Make ‘em laugh: Rising British Muslim comedian talks culture clashes
We don’t have the equivalent of a Chris Rock in the UK just yet, said Imran Yusuf
At a time when cultural productions such as satire and comedy are looked upon as mediums to help diffuse tension and fear of the other, there's still a feeling and consensus amongst cultural critics and Muslim audiences in the UK that British Muslim comedy is still a relatively new phenomenon and therefore still has a long way to go. But Imran Yusuf appears to be an exception, having recently been described in the British press as “one of the best things to have happened to British comedy in ages.”
The annual Edinburgh fringe festival, described as “World’s biggest explosion to culture,” provided the platform that launched Imran into mainstream consciousness back in 2010 when he performed his debut solo show at the Edinburgh Festival Fringe “An Audience with Imran Yusuf.” This led to him being nominated for Best Newcomer in the Foster’s Edinburgh Comedy Award 2010, all the while he was fasting between sunrise and sunset in observation of Ramadan.

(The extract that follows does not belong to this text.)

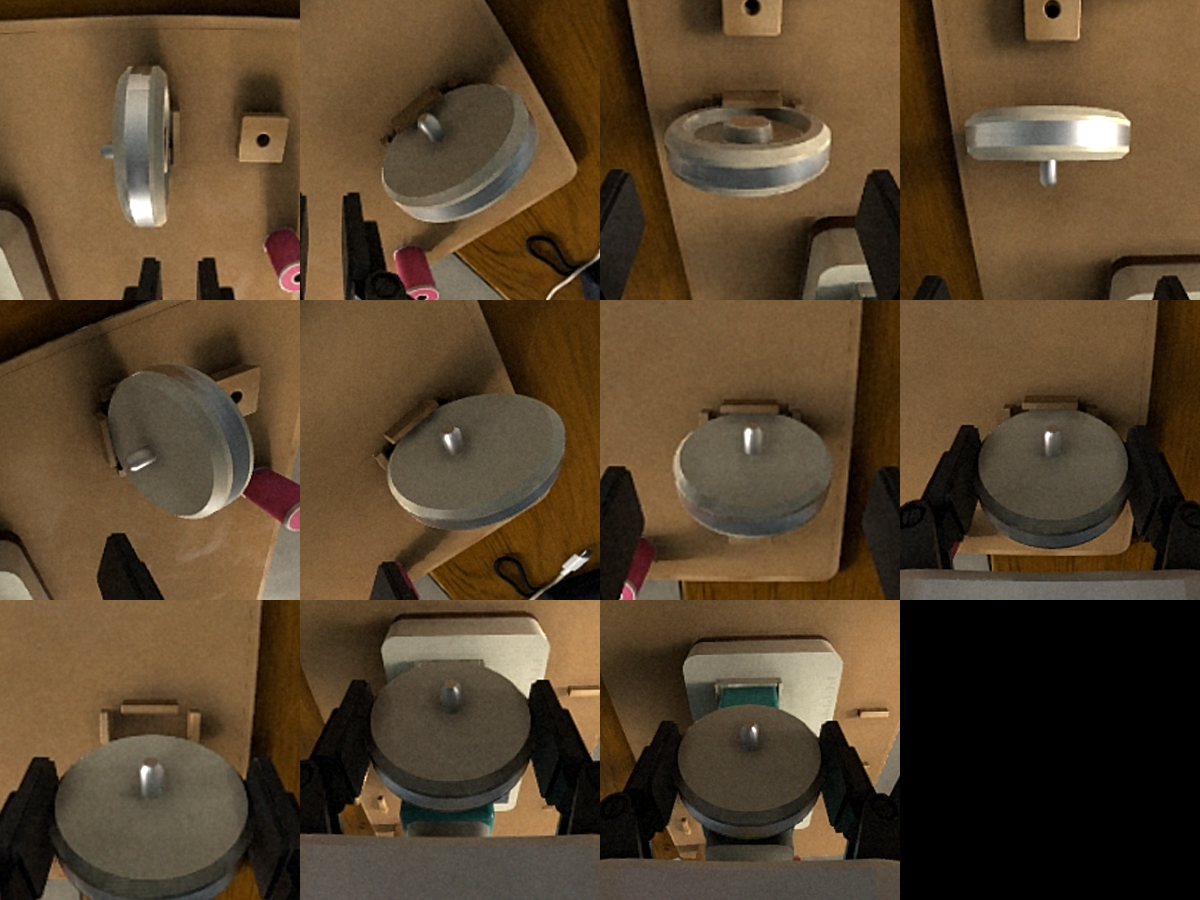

With a month to go before this year’s festival, the witty and hard-working stand-up comic took time out this week, whilst preparing for his new solo show to be performed at this year’s Fringe festival, to speak Al Arabiya News to explain the importance of the festival to his career, his latest show and the landscape for British Muslim comedians in the UK.
In going back this year, he insists the Fringe is “a great environment to learn and grow.” His comedy, which is prominently informed by faith and cultural influences, helps to define his stand-up comedy for him: “It’s about discovering who you really are... Sometimes I talk about things to do with my background, ethnicity and religion... Sometimes I talk about falling in love and having a broken heart, or about social injustices that I really care about.”
What becomes apparent in his material, especially for this year’s show, is Yusuf's strong sense of duty and responsibility to stand up against prejudice through his comedic material. He explains: “Recently, I met a soldier who had served in Afghanistan... and wrote a routine about it. This was important to me as I have found speaking out against the war is a difficult thing to do as a Muslim, because it is easy to then look like the bad guy. However, meeting this soldier opened my eyes to the nature of his work and how his heart was in the right place. I still disagree with the nature of the war itself, but by meeting this soldier I found a way to build a bridge between us and turn the entire experience into a routine that I am really proud of. It will be in my new Edinburgh show.”
On handling contentious issues to do with Muslims to a mainstream audience, Yusuf feels that stand-up comedy allows him to humanize the Muslim community that are otherwise “reviled by media sensationalism and unfortunately by misguided contingents within the community.”
“I have spoken about my experiences at border control, my travels through Israel, Makkah and Medina, all of these have helped give the audience a more personal and human insight into the life of a Muslim person, they might not otherwise have known.”
But he insists there is a long way still to go. “We need more comedians from all backgrounds. The British comedy world is very ethnically homogenous (especially on TV) and is not as diverse as it could be or should be... Hopefully we will catch up with America and have a greater spectrum of comics from society. We don’t have the equivalent of a Chris Rock in the UK just yet, but one day soon inshallah (God willing), we will.” But when talking about the Fringe, he sounds more hopeful: “it is a cultural diamond mine that reveals fresh jewels every year.”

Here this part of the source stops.